Bridge Name: | Fleher Brücke |
Carries: | Automobiles, Pedestrians, and Cyclists |
Crosses: | Rhine |
Pierswater: | 1 |
Design: | Cable-stayed bridge |
The Flehe Bridge, is a single tower cable stayed bridge located in Düsseldorf, over the Rhine.[1] It connects the A 46 motorway from the left bank of the Rhine (Neuss, Aachen, Heinsberg district, the Netherlands) with the Bergisches Land on the right bank (Wuppertal, Solingen, Hagen) and the south of Düsseldorf. It forms at the same time the southern part of the ring of motorways around Düsseldorf. It includes a pedestrian and cyclist strip.

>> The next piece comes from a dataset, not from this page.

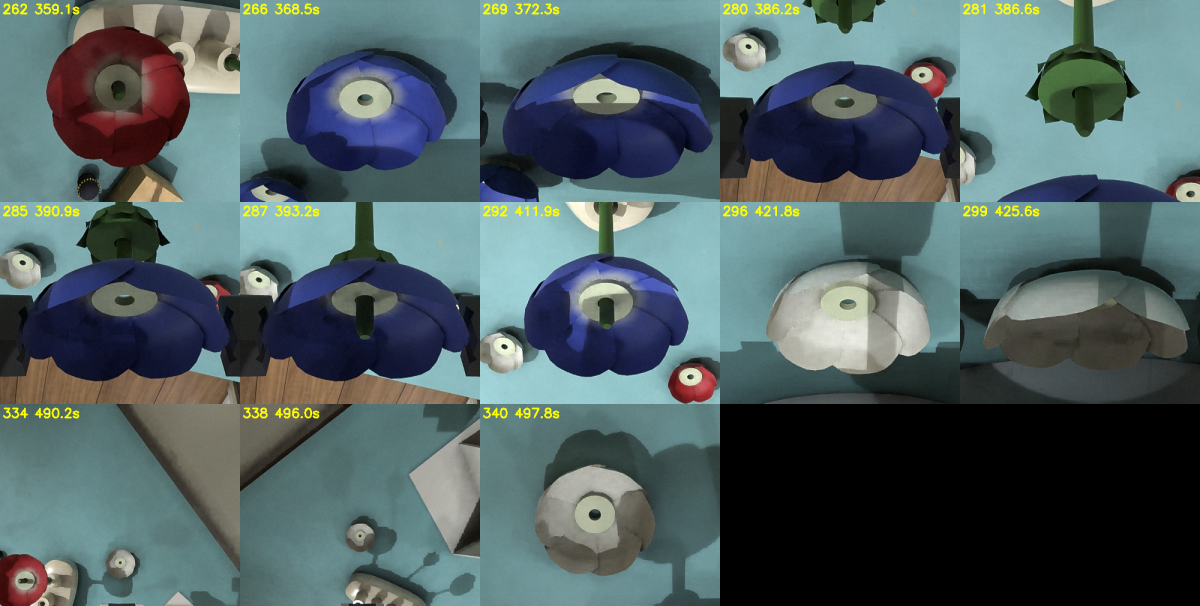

This bridge opened in 1979 and eliminated a considerable amount of transit traffic south of Düsseldorf and the South Bridge (B 1), both then the only southern access from the left bank of the Rhine to Düsseldorf. Also, it connected the A 46 with the A 57. The Flehe Bridge has in each direction three vehicle lanes and a hard shoulder. The bridge does not cross the Rhine in a right angle, in order to preserve the area of water procurement of the old water company Flehe. A remarkable feature of the Flehe bridge is the reinforced concrete suspension tower, which looks like a Ypsilon turned on its head. In the handles of the pylons an elevator and stairs are accommodated above the roadway. The handles are in bridge longitudinal direction only broad. They were manufactured with a climbing formwork. The 13-feldrige foreland bridge is a prestressed concrete construction work with a construction height of and a total span of 13x = . thereby exists covers on a length of nine fields from two single-cell hollow boxes with ever broad base plate. The remaining four fields within the range of the bridge removing possess against it a five-cellular box cross-section with base plate width of . A structural steelwork has the river opening stretching far as if cover.